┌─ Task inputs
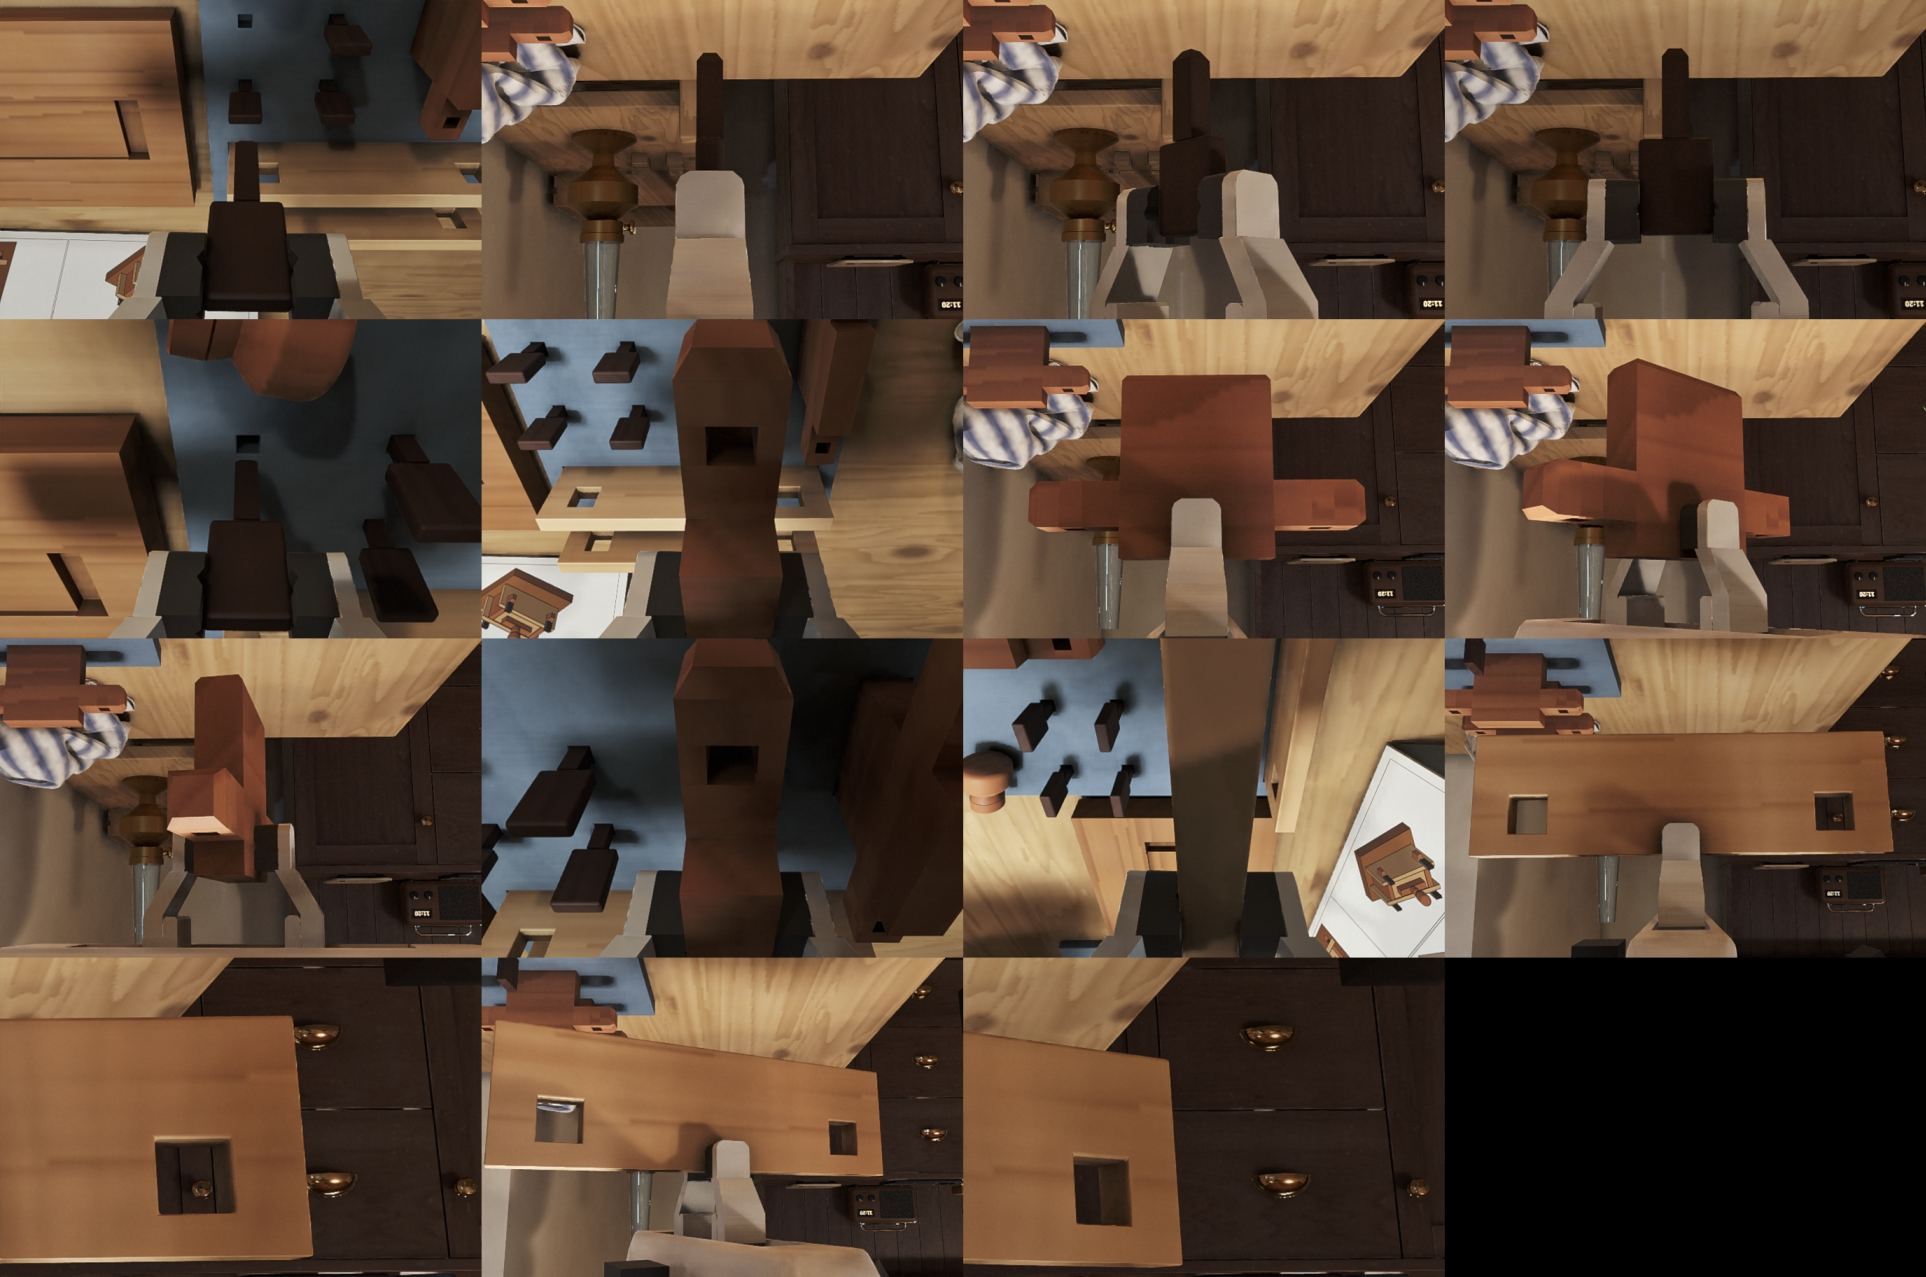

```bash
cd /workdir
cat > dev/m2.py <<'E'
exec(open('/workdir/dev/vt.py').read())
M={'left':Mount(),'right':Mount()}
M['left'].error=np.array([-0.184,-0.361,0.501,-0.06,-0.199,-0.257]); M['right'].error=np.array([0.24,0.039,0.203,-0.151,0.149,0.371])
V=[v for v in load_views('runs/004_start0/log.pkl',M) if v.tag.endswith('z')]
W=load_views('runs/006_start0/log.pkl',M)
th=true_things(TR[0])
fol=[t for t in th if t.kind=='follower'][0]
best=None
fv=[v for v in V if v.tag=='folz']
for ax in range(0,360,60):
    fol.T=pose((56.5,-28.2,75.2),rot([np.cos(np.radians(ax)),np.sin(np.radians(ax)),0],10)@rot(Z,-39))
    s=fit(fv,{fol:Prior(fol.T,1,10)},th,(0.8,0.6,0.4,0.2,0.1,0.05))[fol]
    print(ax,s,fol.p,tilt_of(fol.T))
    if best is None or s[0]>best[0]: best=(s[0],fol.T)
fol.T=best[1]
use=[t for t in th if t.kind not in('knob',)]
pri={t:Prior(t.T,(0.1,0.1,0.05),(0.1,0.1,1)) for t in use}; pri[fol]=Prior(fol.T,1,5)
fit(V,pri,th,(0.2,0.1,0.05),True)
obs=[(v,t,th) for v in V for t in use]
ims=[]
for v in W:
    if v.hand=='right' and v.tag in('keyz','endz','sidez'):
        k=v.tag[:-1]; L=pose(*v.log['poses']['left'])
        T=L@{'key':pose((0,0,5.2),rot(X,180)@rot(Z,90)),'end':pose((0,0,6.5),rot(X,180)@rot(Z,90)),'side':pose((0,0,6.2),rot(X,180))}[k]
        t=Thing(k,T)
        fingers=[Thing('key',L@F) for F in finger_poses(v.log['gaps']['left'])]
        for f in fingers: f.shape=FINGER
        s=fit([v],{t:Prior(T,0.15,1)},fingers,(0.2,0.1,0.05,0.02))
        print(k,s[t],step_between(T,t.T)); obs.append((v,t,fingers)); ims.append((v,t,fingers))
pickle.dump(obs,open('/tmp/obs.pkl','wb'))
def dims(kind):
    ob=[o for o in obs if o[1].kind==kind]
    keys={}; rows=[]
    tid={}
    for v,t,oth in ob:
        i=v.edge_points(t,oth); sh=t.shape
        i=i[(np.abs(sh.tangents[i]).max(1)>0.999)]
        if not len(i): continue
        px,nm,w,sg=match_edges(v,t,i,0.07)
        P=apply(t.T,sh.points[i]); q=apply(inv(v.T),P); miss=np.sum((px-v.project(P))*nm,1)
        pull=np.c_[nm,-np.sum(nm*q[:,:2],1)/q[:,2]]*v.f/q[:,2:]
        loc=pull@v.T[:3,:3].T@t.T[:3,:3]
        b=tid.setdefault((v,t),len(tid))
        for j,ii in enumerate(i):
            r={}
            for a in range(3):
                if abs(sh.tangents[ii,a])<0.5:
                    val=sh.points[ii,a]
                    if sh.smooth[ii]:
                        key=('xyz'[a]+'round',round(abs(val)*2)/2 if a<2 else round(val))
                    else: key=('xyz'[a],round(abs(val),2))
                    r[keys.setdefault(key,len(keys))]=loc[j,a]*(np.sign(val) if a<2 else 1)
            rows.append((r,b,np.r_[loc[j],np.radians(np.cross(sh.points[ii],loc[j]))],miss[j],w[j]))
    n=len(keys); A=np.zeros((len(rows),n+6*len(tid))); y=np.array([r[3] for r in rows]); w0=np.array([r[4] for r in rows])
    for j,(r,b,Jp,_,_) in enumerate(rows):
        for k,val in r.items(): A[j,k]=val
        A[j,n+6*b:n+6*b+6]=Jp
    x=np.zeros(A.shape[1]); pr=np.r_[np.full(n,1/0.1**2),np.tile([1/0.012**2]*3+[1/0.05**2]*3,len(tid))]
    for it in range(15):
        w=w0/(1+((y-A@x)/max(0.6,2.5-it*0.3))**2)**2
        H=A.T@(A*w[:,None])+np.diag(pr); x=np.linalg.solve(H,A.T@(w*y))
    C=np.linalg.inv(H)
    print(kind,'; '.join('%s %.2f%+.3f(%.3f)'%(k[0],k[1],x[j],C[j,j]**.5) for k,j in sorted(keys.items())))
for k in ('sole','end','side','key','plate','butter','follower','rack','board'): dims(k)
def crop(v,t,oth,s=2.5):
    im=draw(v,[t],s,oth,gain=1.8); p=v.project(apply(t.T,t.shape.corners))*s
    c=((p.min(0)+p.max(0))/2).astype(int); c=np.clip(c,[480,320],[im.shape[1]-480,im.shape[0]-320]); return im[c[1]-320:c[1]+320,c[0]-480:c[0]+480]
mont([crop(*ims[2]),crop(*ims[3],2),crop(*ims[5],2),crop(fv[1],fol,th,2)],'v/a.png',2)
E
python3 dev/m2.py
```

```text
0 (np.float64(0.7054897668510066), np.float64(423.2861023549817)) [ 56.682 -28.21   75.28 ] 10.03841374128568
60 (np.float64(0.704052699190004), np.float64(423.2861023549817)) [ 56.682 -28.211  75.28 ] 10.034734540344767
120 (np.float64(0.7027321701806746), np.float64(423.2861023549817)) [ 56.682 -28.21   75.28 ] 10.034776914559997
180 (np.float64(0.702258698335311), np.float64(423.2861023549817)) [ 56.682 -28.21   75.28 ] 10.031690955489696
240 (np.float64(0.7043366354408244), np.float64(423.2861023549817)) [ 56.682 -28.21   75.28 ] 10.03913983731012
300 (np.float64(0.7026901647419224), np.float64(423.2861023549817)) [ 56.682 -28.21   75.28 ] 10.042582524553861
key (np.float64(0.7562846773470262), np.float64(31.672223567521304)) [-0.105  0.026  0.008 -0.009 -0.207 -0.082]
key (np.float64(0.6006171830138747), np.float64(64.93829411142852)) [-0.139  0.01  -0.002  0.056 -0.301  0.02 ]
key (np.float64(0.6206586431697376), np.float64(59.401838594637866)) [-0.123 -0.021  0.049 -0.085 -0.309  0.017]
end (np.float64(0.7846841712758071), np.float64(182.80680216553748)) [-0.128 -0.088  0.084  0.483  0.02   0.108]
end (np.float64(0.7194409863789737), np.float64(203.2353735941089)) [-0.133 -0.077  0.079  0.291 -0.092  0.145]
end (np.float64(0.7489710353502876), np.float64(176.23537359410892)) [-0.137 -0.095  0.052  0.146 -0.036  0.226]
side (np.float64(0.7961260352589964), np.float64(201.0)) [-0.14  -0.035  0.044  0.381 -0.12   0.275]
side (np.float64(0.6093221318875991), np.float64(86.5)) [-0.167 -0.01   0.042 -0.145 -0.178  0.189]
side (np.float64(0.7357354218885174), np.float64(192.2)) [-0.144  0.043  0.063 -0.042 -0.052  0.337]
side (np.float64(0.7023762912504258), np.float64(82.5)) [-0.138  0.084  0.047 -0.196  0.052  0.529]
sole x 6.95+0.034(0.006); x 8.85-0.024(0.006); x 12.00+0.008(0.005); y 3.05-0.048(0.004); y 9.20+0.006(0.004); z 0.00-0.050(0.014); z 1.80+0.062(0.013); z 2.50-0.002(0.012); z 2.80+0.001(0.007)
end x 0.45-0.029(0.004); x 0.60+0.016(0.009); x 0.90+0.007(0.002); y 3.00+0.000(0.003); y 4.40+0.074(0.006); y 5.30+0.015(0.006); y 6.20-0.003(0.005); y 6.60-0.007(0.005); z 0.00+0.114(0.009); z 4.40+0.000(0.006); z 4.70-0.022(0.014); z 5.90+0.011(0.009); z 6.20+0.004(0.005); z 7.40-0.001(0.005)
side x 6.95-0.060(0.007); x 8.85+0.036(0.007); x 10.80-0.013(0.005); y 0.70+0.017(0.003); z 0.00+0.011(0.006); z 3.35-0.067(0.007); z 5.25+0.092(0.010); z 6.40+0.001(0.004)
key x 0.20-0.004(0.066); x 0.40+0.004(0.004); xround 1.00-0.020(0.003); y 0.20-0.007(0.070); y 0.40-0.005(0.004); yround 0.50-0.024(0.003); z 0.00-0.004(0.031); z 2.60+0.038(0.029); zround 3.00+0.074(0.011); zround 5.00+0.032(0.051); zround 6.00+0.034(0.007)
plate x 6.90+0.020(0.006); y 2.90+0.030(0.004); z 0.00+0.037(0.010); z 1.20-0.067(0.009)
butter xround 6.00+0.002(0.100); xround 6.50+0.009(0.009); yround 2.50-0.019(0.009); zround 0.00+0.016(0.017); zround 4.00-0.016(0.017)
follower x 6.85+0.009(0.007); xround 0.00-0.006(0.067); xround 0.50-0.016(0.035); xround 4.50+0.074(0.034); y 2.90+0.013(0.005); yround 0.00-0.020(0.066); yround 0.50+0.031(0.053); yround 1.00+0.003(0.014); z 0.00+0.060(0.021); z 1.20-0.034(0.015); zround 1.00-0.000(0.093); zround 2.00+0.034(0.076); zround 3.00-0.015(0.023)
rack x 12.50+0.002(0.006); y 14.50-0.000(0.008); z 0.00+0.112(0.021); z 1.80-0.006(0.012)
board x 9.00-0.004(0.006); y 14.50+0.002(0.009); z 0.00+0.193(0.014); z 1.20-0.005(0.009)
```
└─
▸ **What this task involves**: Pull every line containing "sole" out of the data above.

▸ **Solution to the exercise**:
for k in ('sole','end','side','key','plate','butter','follower','rack','board'): dims(k)
sole x 6.95+0.034(0.006); x 8.85-0.024(0.006); x 12.00+0.008(0.005); y 3.05-0.048(0.004); y 9.20+0.006(0.004); z 0.00-0.050(0.014); z 1.80+0.062(0.013); z 2.50-0.002(0.012); z 2.80+0.001(0.007)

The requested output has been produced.